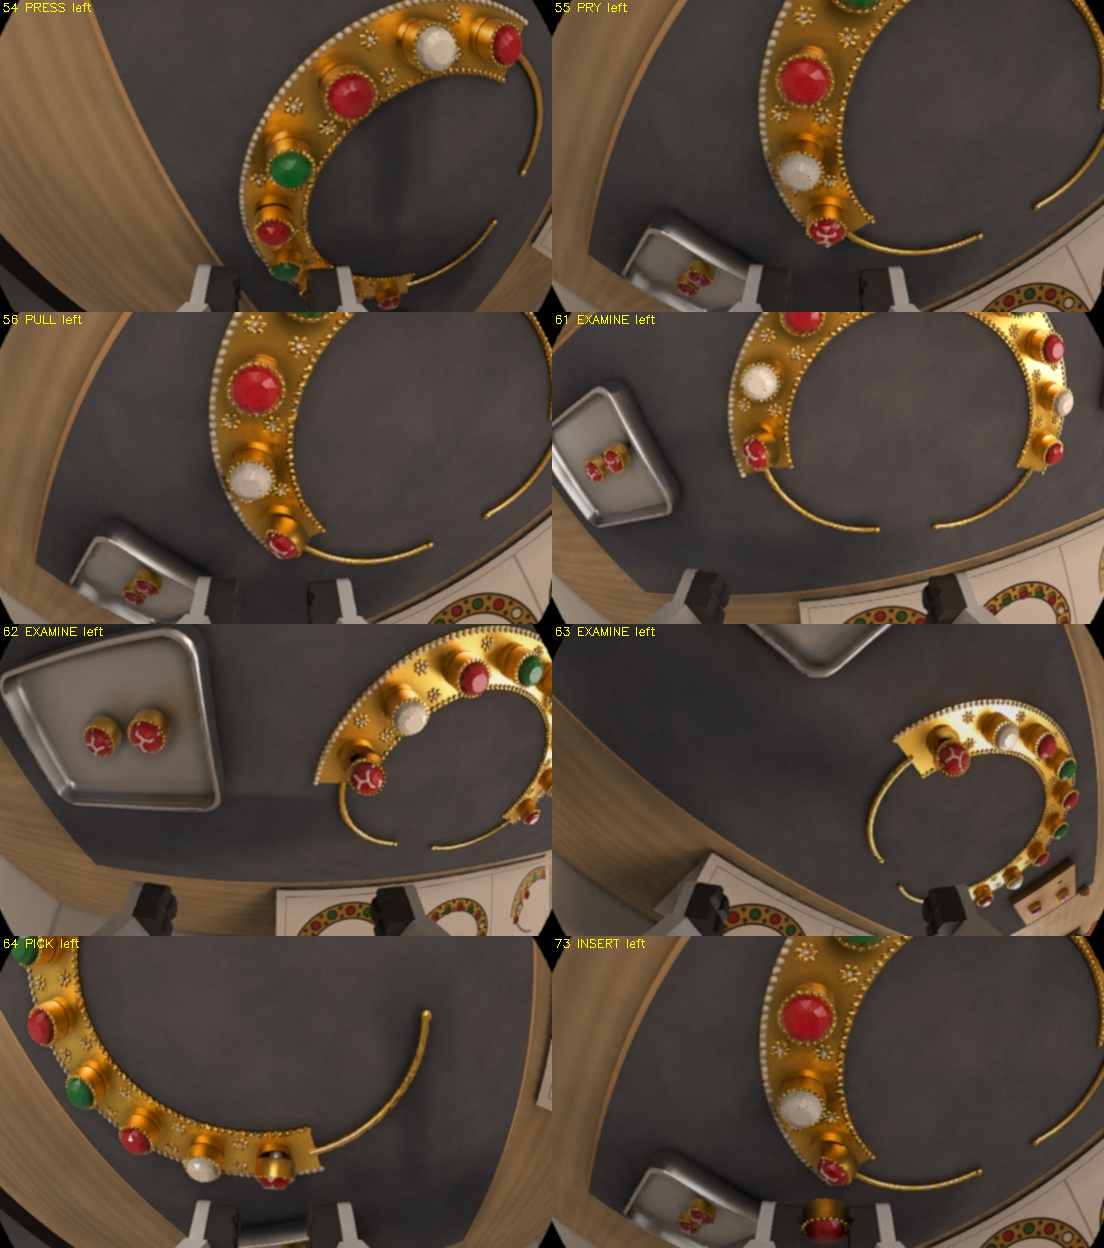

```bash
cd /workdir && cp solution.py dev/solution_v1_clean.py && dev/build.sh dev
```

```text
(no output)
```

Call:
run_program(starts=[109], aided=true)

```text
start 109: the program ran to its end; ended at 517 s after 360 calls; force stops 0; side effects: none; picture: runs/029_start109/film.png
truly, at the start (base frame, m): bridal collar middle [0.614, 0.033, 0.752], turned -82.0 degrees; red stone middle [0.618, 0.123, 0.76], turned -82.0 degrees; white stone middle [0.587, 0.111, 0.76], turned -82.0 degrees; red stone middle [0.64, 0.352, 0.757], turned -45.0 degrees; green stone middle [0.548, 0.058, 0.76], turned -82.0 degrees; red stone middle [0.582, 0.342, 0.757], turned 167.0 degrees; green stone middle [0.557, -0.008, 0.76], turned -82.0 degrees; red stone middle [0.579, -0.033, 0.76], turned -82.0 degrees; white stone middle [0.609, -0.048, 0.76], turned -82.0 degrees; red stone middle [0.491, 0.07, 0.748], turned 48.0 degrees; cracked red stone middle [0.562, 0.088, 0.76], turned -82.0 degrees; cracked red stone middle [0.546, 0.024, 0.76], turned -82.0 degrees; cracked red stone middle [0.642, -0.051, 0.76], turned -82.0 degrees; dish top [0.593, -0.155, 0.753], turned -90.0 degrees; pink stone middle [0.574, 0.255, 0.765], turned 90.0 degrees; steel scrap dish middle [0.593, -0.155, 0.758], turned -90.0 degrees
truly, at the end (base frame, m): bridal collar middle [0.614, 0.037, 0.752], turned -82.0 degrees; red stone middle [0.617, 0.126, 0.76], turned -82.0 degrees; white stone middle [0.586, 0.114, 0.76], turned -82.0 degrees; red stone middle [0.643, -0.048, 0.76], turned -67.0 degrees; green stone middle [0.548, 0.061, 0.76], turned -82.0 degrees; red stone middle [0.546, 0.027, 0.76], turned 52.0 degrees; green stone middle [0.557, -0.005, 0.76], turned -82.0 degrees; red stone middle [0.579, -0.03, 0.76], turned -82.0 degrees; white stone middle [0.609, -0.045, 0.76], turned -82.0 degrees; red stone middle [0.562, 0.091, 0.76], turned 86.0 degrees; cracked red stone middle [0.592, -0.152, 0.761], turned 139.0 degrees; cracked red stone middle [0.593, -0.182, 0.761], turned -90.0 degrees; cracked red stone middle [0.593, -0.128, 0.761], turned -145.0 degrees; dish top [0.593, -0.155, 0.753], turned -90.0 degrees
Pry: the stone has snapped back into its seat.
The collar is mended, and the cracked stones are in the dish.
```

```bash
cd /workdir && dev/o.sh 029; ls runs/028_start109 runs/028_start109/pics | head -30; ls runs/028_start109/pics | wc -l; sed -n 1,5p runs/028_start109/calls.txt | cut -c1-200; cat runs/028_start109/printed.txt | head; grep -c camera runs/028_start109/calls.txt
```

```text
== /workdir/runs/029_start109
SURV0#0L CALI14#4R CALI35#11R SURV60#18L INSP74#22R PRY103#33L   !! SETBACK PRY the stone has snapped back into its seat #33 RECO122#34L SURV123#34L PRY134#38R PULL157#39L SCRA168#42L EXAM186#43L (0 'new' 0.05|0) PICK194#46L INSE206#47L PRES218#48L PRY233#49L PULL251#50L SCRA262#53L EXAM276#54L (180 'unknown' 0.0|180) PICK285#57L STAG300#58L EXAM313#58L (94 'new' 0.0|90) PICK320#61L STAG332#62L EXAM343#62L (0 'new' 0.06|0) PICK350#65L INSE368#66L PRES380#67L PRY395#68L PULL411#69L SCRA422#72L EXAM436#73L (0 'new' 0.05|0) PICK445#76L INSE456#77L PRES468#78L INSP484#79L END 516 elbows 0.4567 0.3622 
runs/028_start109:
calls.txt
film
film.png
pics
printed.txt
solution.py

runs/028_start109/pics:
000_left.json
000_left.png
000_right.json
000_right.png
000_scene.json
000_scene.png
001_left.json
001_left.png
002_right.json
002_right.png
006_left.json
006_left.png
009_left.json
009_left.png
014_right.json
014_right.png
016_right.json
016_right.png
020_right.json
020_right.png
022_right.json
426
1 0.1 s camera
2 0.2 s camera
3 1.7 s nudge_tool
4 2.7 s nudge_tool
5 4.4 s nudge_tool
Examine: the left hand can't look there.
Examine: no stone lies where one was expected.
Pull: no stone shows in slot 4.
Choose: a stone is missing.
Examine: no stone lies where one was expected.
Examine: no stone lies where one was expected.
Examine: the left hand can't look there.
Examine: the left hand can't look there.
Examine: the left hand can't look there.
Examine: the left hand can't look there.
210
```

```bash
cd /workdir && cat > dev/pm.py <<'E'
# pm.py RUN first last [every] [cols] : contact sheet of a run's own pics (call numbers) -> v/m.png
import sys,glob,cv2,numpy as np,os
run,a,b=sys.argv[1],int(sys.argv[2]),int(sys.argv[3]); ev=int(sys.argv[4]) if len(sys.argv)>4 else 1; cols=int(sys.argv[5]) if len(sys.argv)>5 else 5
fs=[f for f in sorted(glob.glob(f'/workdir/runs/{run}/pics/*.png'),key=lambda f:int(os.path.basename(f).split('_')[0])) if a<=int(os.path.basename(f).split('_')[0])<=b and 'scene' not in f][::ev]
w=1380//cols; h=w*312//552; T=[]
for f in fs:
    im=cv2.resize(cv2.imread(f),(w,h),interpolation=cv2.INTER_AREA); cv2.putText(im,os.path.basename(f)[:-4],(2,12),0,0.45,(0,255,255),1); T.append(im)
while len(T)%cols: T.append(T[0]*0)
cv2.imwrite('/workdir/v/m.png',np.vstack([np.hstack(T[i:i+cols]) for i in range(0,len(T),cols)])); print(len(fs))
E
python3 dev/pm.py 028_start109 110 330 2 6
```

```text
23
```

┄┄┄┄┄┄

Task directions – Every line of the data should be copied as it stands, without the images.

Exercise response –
```bash
cd /workdir && cp solution.py dev/solution_v1_clean.py && dev/build.sh dev
```

```text
(no output)
```

Call:
run_program(starts=[109], aided=true)

```text
start 109: the program ran to its end; ended at 517 s after 360 calls; force stops 0; side effects: none; picture: runs/029_start109/film.png
truly, at the start (base frame, m): bridal collar middle [0.614, 0.033, 0.752], turned -82.0 degrees; red stone middle [0.618, 0.123, 0.76], turned -82.0 degrees; white stone middle [0.587, 0.111, 0.76], turned -82.0 degrees; red stone middle [0.64, 0.352, 0.757], turned -45.0 degrees; green stone middle [0.548, 0.058, 0.76], turned -82.0 degrees; red stone middle [0.582, 0.342, 0.757], turned 167.0 degrees; green stone middle [0.557, -0.008, 0.76], turned -82.0 degrees; red stone middle [0.579, -0.033, 0.76], turned -82.0 degrees; white stone middle [0.609, -0.048, 0.76], turned -82.0 degrees; red stone middle [0.491, 0.07, 0.748], turned 48.0 degrees; cracked red stone middle [0.562, 0.088, 0.76], turned -82.0 degrees; cracked red stone middle [0.546, 0.024, 0.76], turned -82.0 degrees; cracked red stone middle [0.642, -0.051, 0.76], turned -82.0 degrees; dish top [0.593, -0.155, 0.753], turned -90.0 degrees; pink stone middle [0.574, 0.255, 0.765], turned 90.0 degrees; steel scrap dish middle [0.593, -0.155, 0.758], turned -90.0 degrees
truly, at the end (base frame, m): bridal collar middle [0.614, 0.037, 0.752], turned -82.0 degrees; red stone middle [0.617, 0.126, 0.76], turned -82.0 degrees; white stone middle [0.586, 0.114, 0.76], turned -82.0 degrees; red stone middle [0.643, -0.048, 0.76], turned -67.0 degrees; green stone middle [0.548, 0.061, 0.76], turned -82.0 degrees; red stone middle [0.546, 0.027, 0.76], turned 52.0 degrees; green stone middle [0.557, -0.005, 0.76], turned -82.0 degrees; red stone middle [0.579, -0.03, 0.76], turned -82.0 degrees; white stone middle [0.609, -0.045, 0.76], turned -82.0 degrees; red stone middle [0.562, 0.091, 0.76], turned 86.0 degrees; cracked red stone middle [0.592, -0.152, 0.761], turned 139.0 degrees; cracked red stone middle [0.593, -0.182, 0.761], turned -90.0 degrees; cracked red stone middle [0.593, -0.128, 0.761], turned -145.0 degrees; dish top [0.593, -0.155, 0.753], turned -90.0 degrees
Pry: the stone has snapped back into its seat.
The collar is mended, and the cracked stones are in the dish.
```

```bash
cd /workdir && dev/o.sh 029; ls runs/028_start109 runs/028_start109/pics | head -30; ls runs/028_start109/pics | wc -l; sed -n 1,5p runs/028_start109/calls.txt | cut -c1-200; cat runs/028_start109/printed.txt | head; grep -c camera runs/028_start109/calls.txt
```

```text
== /workdir/runs/029_start109
SURV0#0L CALI14#4R CALI35#11R SURV60#18L INSP74#22R PRY103#33L   !! SETBACK PRY the stone has snapped back into its seat #33 RECO122#34L SURV123#34L PRY134#38R PULL157#39L SCRA168#42L EXAM186#43L (0 'new' 0.05|0) PICK194#46L INSE206#47L PRES218#48L PRY233#49L PULL251#50L SCRA262#53L EXAM276#54L (180 'unknown' 0.0|180) PICK285#57L STAG300#58L EXAM313#58L (94 'new' 0.0|90) PICK320#61L STAG332#62L EXAM343#62L (0 'new' 0.06|0) PICK350#65L INSE368#66L PRES380#67L PRY395#68L PULL411#69L SCRA422#72L EXAM436#73L (0 'new' 0.05|0) PICK445#76L INSE456#77L PRES468#78L INSP484#79L END 516 elbows 0.4567 0.3622 
runs/028_start109:
calls.txt
film
film.png
pics
printed.txt
solution.py

runs/028_start109/pics:
000_left.json
000_left.png
000_right.json
000_right.png
000_scene.json
000_scene.png
001_left.json
001_left.png
002_right.json
002_right.png
006_left.json
006_left.png
009_left.json
009_left.png
014_right.json
014_right.png
016_right.json
016_right.png
020_right.json
020_right.png
022_right.json
426
1 0.1 s camera
2 0.2 s camera
3 1.7 s nudge_tool
4 2.7 s nudge_tool
5 4.4 s nudge_tool
Examine: the left hand can't look there.
Examine: no stone lies where one was expected.
Pull: no stone shows in slot 4.
Choose: a stone is missing.
Examine: no stone lies where one was expected.
Examine: no stone lies where one was expected.
Examine: the left hand can't look there.
Examine: the left hand can't look there.
Examine: the left hand can't look there.
Examine: the left hand can't look there.
210
```

```bash
cd /workdir && cat > dev/pm.py <<'E'
# pm.py RUN first last [every] [cols] : contact sheet of a run's own pics (call numbers) -> v/m.png
import sys,glob,cv2,numpy as np,os
run,a,b=sys.argv[1],int(sys.argv[2]),int(sys.argv[3]); ev=int(sys.argv[4]) if len(sys.argv)>4 else 1; cols=int(sys.argv[5]) if len(sys.argv)>5 else 5
fs=[f for f in sorted(glob.glob(f'/workdir/runs/{run}/pics/*.png'),key=lambda f:int(os.path.basename(f).split('_')[0])) if a<=int(os.path.basename(f).split('_')[0])<=b and 'scene' not in f][::ev]
w=1380//cols; h=w*312//552; T=[]
for f in fs:
    im=cv2.resize(cv2.imread(f),(w,h),interpolation=cv2.INTER_AREA); cv2.putText(im,os.path.basename(f)[:-4],(2,12),0,0.45,(0,255,255),1); T.append(im)
while len(T)%cols: T.append(T[0]*0)
cv2.imwrite('/workdir/v/m.png',np.vstack([np.hstack(T[i:i+cols]) for i in range(0,len(T),cols)])); print(len(fs))
E
python3 dev/pm.py 028_start109 110 330 2 6
```

```text
23
```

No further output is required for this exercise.